Russia has weaponized its natural gas exports in more sophisticated ways, fostering economic and political dependence on its cheap natural gas exports, which grant it the power to impose tremendous costs on the governments of its customers when it chooses to turn off the tap. Events unfolding in Kazakhstan serve as a stark reminder both that volatility in energy prices can quickly lead to political instability, and that Russia uses political instability within its neighbors to exert greater control over them.

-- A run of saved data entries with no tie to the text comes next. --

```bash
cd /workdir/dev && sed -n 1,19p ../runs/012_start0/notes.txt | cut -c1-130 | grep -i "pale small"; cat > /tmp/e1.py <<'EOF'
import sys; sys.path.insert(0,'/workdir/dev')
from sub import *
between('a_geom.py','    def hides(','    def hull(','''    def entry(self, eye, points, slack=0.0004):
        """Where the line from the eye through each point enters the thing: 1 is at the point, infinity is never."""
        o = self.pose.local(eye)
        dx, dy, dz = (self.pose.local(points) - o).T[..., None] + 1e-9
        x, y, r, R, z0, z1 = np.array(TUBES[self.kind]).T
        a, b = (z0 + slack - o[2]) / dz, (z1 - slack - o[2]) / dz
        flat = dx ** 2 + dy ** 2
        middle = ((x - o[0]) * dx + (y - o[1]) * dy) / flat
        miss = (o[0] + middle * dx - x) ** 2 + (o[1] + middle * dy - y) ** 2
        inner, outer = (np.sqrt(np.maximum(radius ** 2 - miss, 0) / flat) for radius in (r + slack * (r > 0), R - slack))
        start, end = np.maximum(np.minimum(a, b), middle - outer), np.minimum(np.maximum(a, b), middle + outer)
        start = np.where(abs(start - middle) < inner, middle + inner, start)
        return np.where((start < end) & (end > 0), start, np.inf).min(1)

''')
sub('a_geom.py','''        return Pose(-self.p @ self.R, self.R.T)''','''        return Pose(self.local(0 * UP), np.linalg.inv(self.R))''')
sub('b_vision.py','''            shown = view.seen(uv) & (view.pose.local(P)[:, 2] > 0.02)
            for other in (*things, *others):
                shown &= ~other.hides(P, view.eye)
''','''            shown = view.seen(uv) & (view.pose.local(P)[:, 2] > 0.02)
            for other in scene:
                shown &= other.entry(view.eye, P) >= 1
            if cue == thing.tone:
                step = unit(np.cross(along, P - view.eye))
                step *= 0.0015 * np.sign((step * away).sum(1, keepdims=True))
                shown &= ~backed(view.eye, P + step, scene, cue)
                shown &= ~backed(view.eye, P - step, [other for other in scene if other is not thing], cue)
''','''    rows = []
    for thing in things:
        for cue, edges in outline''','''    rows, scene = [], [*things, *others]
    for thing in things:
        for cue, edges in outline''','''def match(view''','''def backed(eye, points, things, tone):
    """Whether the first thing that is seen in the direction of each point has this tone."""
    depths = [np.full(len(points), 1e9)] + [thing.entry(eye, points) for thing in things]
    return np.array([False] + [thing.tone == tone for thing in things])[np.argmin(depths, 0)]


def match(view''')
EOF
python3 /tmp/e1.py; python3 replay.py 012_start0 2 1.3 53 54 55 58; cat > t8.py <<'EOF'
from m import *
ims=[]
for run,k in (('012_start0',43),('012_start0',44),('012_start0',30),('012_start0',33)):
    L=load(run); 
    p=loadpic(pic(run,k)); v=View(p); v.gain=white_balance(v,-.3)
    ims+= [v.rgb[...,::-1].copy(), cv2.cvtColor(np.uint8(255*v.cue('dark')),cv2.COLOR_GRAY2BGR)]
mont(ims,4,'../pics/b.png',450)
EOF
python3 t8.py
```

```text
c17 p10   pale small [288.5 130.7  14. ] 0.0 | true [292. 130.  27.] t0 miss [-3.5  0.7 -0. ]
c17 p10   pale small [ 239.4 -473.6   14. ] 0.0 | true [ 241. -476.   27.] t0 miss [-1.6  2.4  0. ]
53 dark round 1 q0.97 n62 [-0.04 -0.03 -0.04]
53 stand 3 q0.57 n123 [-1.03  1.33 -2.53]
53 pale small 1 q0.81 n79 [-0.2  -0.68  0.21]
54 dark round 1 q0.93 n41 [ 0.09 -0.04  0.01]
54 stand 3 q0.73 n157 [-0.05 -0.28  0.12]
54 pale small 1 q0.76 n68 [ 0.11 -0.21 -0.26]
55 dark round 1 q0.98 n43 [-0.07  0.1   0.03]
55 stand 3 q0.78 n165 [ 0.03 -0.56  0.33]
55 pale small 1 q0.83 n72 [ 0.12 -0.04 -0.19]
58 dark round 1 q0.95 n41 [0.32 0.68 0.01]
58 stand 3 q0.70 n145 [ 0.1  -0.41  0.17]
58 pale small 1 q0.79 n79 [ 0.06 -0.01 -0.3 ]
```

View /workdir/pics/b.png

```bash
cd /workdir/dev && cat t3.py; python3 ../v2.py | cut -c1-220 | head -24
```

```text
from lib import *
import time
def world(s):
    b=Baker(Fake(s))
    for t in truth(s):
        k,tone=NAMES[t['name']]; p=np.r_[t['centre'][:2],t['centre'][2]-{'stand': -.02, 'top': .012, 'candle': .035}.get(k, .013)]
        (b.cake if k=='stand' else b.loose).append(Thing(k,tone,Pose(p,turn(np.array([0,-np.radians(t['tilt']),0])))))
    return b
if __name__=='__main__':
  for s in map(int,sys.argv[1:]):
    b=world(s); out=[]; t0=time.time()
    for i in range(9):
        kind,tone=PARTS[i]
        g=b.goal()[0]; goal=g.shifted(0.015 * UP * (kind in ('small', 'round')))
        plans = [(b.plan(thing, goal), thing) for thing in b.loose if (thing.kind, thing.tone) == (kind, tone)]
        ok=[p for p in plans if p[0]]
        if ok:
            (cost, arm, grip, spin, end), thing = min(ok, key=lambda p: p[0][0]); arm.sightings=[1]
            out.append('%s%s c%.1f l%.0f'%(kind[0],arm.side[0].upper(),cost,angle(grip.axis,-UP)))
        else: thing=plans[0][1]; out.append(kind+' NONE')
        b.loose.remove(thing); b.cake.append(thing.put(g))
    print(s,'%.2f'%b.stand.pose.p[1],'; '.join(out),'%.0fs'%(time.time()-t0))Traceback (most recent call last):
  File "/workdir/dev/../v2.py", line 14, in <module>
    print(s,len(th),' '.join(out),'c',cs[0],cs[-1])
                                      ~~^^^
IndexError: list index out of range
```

In Central Europe, the ultimate impact of Russia’s aggressive energy policies has to date been blunted by geographic realities: because gas must be carried in pipelines across intermediate countries, those countries (most especially Poland and Ukraine) in turn have significant leverage over Russian schemes. In recent years, Russia has sought to consolidate its position by building the Nord Stream 2 pipeline through the Baltic Sea, carrying Russian gas directly to Central Europe and bypassing Eastern European countries, as well as the transit fees they extract and leverage they command. If brought online, Nord Stream 2 will provide Moscow an even greater degree of direct control over European energy prices.
Terminology
The terminology in this space is messy. “Energy weapon” as a term generally refers to directed-energy weapons that use concentrated electro-magnetic radiation (lasers, microwave beams) or other forms of energy (like soundwaves or particle beams) to affect a target in a tactical environment, either by destroying it, or by interfering with its ability to observe (dazzling) or communicate (jamming).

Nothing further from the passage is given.